Brunswick, Ga. – On an obstacle course in the moist heat from Georgia, an instructor shows how to bring a wounded partner out of danger. In a classroom with desks that are overcrowded with thick right -wing books about the Immigration Act, the recruits get to know how the fourth amendment is ruled. And on a shotgun covered with mussel covers, new recruits for immigration and enforcement of customs practices that shoot their handguns.
“Trainers, give me a thumbs up when the students are ready to go,” said one voice about the loudspeaker before a group of around 20 ice recruiters practiced drawing and firing their weapons.
The Federal Law Enforcement Training Center in Brunswick, Georgia, is the epicenter of training for almost all federal
With a lot of money approved by the congress this summer, the agency begins in the middle of a great attitude to bring thousands of new deportation officers into the field in the coming months.
On Thursday, Associated Press and other news organizations set up a rare look at the basic training program for an immigration right, the new ICE recruit – especially those in the department for assertiveness and distance that are responsible for the search, arrest and removal of people from the country – and what they learn.
Setting, training imposed
ICE receives a new money of 76.5 billion US dollars from the congress to achieve the goal of Trump's mass deportation. This is almost ten times the annual budget of the agency. Almost 30 billion US dollars on this money are suitable for new employees.
They hire in the agency, including investigators and lawyers, but the numbers they set in these areas fade compared to the number of deportation officials that come on board. Todd Lyons, the deputy director of ICE, was at the training demonstration on Thursday. He said the agency currently has around 6,500 deportation officers and would like to hire 10,000 more by the end of the year.
With this attitude there has been concerns that the review or training of new recruits is protected. The border patrol went through a similar job boost in the early 2000s than the attitude and training standards were changed. Arrests for misconduct of employees.

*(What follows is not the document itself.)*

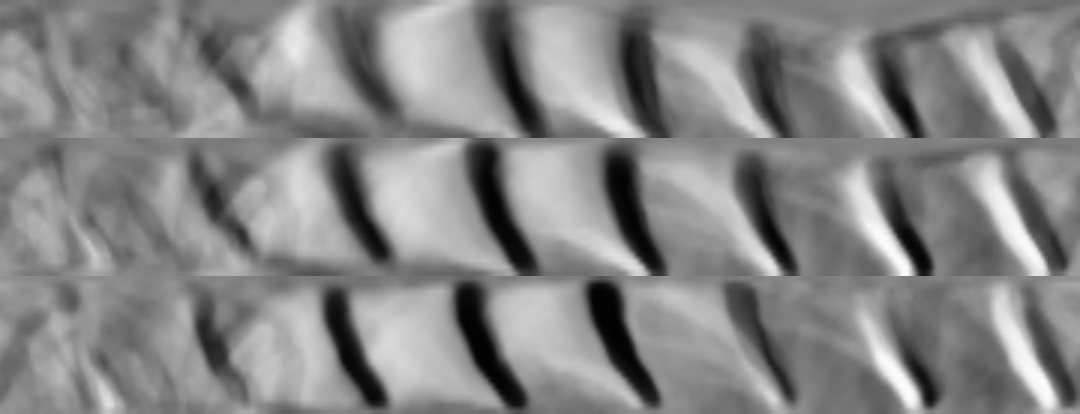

Lyons pushed back the concerns that ice could cut corners in terms of training. Although he said they made changes to optimize the process.
“I won't train,” said Lyons.
According to new recruits, Caleb Vitello, deputy ICE director for the training, will complete about eight weeks of training in the establishment of Georgia. But you also have a training session and after you have come here.
Vitello noticed an important change: ICE equipped Spanish -language training for five weeks because he said that the recruits were only “moderately” competent in Spanish. He said that voice translation technology can help fill this emptiness in the field.
What does the training look like?
During the six days a week, new recruits live on the premises of the extensive facility, which is covered with pine forests and is a little less than an hour north of the Florida State line near the Atlantic. Hundreds have gone through the training here in the past few months.
During the course, new recruits train with firearms in a large interior that looks as large as a soccer field. On Thursday, the floor was littered with output shells, since around 20 new recruits that wore blue shirts and blue pants were practiced by a position of the curved elbow and transition shooting-with the handover of their weapons from one hand to another. Trainers in Red shirts went behind them and occasionally gave them instructions. Everyone wore eye protection and red, noise -reducing earrings with earplugs underneath.
Dean Wilson, who monitors firearm training, compared some of the operations with which ICE agents are faced with a haunted house in which they do not know what to expect.
“We do our best to ensure that, although you are in this environment, you have the necessary decision to make the right decision,” said Wilson. “Nobody wants to be the one who makes a bad shot, and nobody wants to be the one who doesn't make it home.”
In a large field with different routes and courses, you can also train with driving techniques – as you can recover from a ice skate on the wet spave or how to resemble a diaper course that resembles an urban environment in which you come to a standstill or navigate blind corners.
The curriculum also includes de -escalation techniques that are supposed to prevent the use of strength at all, said Lyons.
“In every type of law enforcement situation,” he said, “they would rather de -escalate with words before they have to use an application of violence.”
Learning the law and the fourth change
Not all training is on site.
Ice agents are happy to have that the immigration law in relation to complexity is only in second place on the tax law.
In the training academy you will receive about 12 hours of lessons in the classroom for things like the fourth change – the part of the constitution that protects against inappropriate searches and seizures – and the law on immigration and nationality from 1952, which has developed over the decades and is ruling all facets of immigration. These legal lessons are also interspersed during the rest of the training.
On the desks in a classroom, training manuals and immigration law manuals are about two to three inches thick. Learn recruits how to find out whether someone can be removed from the country, under what circumstances he can go to the house of a person and when he has to go.
ICE employees have used the allegations that they randomly pull people over themselves as part of the implementation of immigration or set up control points in Washington, DC or elsewhere.
They said they should have a probable reason to pursue someone and they carry out targeted operations. They said that they cannot carry out traffic stops and not, but they can work with local authorities that are.
“As soon as the local law enforcement agencies make a stopover and then turn to ICE, we said that we have someone we believe that he is an alien,” said Greg Hornsby, a deputy legal advisor at ICE. “And we enter there.”